Every bill that targets transgender children and bans them from participating in youth sports is heinous, of course, but it's also particularly telling that the conversation surrounding trans participation in sports is centered almost entirely around girls.
Republican critics of transgender rights center all of their rhetoric on girls and most legislation against trans participation in sports specifically targets girls. Transgender boys also exist, but they're almost never a subject of debate in state legislatures or on cable news.
Some people would tell you that transphobia is just the last acceptable form of homophobia -- and it is that -- but the rhetoric and effort to specifically target girls is transmisogyny. It's based on the idea that women and girls are particularly weak or vulnerable and must be protected, but protecting them actually means controlling them. Transgender women and girls are subjected to both homophobia and misogyny; as if we're all dangerous predators but also too weak or stupid to make our own decisions. Legislation that targets transgender girls assumes they don't know what they're doing while also assuming that cisgender girls and women can't handle it. Lawmakers want to control all girls by controlling what they're suppose to look like.
Republicans who control Florida's state House of Representatives met yesterday evening and passed a bill that explicitly bans transgender girls from participating in youth sports while allowing participation for transgender boys.
The legislation also calls for inspecting the genitals of any girl whose physical appearance raises suspicion in some manner and does not meet unspecified standards.
HB 1475, sponsored by Rep. Kaylee Tuck, R-Lake Placid, would enact a blanket ban on transgender athletes competing in scholastic girls’ and women’s sports in Florida. Transgender athletes would still be allowed to compete in boys and men’s sports.
The bill, which is modeled after an Idaho law that was temporarily struck down by a federal judge last year, allows a school or competitor to lodge a complaint about an athlete competing in a girls’ or woman’s sport. If the party complaining suspects the athlete was not assigned the female gender at birth, the athlete in question will have to prove their birth gender — via a genetic test, a test of their testosterone levels or an examination of their reproductive anatomy by a medical professional — in order to compete.

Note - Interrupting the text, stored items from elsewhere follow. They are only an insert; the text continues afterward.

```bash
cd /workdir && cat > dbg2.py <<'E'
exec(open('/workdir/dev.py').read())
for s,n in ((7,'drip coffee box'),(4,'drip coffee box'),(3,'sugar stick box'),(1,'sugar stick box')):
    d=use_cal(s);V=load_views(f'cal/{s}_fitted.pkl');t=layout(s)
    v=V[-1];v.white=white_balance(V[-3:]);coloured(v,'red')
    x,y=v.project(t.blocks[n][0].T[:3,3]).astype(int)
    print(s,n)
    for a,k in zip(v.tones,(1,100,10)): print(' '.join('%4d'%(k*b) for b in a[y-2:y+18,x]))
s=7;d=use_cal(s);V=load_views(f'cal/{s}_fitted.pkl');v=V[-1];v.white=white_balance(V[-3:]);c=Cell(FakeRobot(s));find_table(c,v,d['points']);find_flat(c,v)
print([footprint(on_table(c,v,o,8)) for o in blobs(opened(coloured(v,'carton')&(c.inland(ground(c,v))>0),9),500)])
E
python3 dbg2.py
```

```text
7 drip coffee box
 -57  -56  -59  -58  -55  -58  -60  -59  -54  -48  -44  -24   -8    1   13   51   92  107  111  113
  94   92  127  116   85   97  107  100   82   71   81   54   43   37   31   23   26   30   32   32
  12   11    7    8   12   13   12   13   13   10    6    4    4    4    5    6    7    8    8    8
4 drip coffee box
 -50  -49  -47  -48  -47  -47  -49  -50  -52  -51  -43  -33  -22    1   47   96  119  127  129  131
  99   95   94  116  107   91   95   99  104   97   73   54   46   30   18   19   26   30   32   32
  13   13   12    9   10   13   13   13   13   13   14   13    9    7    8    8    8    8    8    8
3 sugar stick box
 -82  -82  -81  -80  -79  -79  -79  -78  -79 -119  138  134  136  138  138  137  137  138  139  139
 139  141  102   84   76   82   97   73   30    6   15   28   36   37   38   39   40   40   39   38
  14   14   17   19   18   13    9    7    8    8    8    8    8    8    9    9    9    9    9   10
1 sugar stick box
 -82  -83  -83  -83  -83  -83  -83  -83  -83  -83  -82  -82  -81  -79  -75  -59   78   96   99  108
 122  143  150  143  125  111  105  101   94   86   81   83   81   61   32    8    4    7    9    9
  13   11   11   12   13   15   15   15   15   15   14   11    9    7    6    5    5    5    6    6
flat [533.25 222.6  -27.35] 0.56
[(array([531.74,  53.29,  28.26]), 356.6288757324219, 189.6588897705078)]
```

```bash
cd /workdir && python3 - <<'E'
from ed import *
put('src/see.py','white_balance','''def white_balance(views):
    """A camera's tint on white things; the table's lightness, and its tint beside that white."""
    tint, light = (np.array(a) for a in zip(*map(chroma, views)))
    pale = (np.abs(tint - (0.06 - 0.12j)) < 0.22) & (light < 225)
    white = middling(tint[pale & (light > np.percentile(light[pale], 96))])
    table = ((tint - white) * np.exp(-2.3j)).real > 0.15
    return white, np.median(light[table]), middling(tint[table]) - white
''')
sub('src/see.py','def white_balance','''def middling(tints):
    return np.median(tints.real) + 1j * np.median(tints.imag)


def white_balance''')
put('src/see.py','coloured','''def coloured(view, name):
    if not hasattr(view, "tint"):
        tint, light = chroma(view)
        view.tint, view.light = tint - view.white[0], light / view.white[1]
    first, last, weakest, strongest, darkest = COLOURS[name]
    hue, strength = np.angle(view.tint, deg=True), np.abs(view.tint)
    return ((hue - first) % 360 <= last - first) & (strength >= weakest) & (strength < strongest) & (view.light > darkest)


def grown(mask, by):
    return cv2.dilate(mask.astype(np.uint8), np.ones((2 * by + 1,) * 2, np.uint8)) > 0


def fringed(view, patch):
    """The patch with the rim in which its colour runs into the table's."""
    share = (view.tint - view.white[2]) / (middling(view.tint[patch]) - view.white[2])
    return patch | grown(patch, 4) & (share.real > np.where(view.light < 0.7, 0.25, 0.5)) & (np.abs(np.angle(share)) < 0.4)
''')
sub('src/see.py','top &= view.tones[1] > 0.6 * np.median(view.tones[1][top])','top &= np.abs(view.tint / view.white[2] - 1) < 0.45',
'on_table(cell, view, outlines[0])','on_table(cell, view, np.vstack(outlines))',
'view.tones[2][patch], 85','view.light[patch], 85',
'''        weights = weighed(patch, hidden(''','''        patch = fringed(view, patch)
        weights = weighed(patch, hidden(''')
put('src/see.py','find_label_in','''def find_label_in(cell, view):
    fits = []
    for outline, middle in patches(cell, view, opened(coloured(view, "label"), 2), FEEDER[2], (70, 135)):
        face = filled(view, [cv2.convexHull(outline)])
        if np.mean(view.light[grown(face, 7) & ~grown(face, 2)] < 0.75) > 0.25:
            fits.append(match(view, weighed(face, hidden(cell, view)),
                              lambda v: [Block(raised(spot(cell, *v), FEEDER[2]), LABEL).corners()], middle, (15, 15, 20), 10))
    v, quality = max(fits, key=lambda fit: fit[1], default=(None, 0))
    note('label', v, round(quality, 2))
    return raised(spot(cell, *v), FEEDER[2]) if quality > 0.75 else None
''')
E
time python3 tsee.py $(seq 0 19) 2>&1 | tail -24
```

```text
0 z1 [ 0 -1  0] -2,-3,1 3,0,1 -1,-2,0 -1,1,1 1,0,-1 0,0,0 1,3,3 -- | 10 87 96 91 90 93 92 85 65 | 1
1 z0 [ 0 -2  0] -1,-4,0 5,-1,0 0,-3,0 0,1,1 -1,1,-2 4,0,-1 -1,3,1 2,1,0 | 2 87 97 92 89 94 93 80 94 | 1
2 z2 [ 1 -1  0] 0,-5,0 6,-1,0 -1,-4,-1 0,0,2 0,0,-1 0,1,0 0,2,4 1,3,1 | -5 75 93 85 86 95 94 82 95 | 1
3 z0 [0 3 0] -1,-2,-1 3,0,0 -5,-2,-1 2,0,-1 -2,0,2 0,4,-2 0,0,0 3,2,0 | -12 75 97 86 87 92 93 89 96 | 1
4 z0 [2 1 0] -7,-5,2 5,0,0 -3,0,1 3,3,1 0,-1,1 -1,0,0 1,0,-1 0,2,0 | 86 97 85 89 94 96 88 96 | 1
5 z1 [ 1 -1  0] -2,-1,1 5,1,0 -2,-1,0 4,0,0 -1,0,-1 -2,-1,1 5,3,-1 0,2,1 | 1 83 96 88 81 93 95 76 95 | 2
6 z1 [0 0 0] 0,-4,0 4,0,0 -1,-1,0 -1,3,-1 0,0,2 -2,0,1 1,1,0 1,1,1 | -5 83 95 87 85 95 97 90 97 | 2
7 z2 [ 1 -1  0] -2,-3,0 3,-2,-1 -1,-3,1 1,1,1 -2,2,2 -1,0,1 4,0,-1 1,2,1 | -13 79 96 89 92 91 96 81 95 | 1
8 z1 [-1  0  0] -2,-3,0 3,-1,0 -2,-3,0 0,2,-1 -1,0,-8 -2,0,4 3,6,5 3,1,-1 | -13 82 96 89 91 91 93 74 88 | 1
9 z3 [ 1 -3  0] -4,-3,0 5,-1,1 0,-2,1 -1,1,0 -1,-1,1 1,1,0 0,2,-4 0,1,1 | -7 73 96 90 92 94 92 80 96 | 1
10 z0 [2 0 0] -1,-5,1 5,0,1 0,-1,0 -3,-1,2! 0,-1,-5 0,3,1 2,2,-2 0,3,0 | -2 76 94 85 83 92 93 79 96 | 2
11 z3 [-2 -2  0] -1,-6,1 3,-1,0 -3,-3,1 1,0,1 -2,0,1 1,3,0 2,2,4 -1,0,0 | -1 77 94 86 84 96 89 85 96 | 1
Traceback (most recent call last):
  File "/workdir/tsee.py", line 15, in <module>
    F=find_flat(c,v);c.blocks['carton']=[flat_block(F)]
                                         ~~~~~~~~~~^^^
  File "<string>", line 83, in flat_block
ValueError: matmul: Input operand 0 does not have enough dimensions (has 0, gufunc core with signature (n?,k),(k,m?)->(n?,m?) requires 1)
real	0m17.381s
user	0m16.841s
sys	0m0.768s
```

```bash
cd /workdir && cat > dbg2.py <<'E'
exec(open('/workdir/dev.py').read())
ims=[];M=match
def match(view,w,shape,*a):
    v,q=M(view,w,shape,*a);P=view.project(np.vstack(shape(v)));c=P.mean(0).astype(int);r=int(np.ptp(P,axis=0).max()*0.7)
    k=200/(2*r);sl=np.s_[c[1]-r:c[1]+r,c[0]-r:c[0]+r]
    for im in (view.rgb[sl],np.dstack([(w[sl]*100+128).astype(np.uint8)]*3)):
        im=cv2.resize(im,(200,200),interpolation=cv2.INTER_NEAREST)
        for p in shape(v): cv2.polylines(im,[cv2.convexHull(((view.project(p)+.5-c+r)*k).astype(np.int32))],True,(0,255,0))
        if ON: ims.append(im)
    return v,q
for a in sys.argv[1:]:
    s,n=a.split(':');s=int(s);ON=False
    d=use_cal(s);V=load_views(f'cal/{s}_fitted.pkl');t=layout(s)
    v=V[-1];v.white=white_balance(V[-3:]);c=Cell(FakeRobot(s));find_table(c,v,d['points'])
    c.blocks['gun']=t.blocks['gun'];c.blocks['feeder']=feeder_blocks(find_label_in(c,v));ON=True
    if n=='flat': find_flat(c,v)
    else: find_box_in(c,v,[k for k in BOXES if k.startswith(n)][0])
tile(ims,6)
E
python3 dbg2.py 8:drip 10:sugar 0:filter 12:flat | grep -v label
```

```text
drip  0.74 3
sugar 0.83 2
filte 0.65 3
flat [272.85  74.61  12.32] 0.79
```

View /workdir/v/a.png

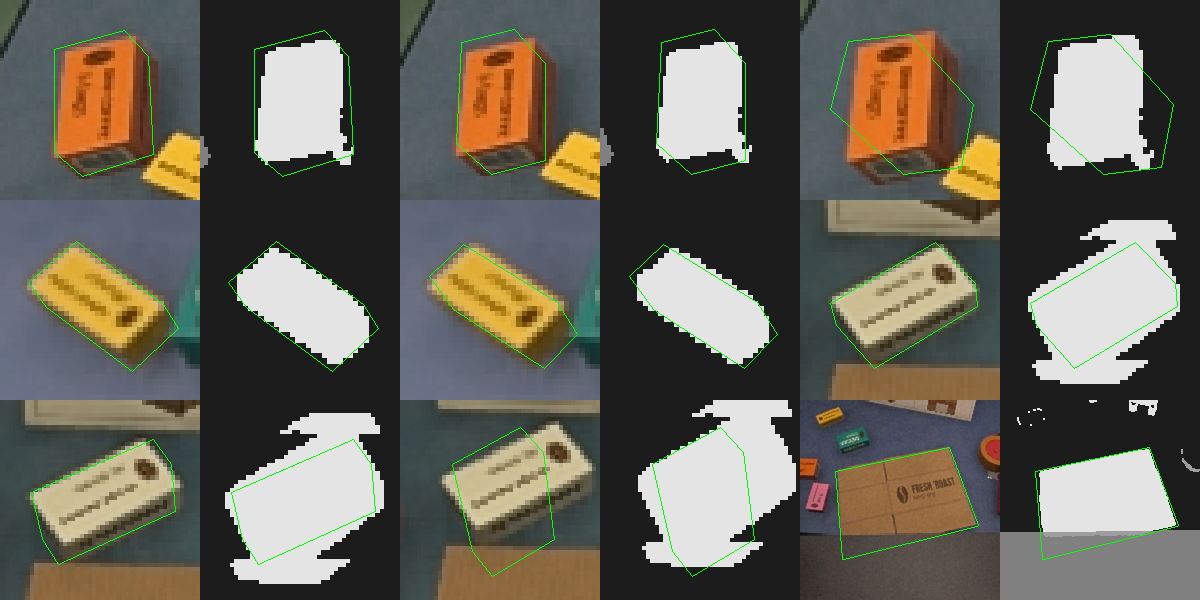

Hello, we're the Republican party. We don't believe in free markets, or progressive taxation, or public health, or environmental safety, or national sovereignty threatened by foreign actors who support us. We only care about preserving white supremacy, suppressing minorities votes, and banning kids from playing soccer and closely scrutinizing what's in their pants if necessary.
That reads like snark, but it really isn't.
Any piece of legislation that targets kids because of their appearance or physical characteristics will inevitably be used against cisgender kids more than transgender kids because trans kids are a tiny minority. It will discourage transgender kids from even trying to live a normal life and could also harm cisgender girls who are judged to be too butch or too large by parents of other kids or other schools.
Transphobic lawmakers have done such poor homework, and so sloppily written their laws, there's little doubt in my mind that each of these laws passed in GOP-controlled state across the country will be struck down in court. But a considerable amount of psychological damage will be done to transgender youth in the meantime. It's also taxing on older adults like myself because we have to speak up for them or no one else will.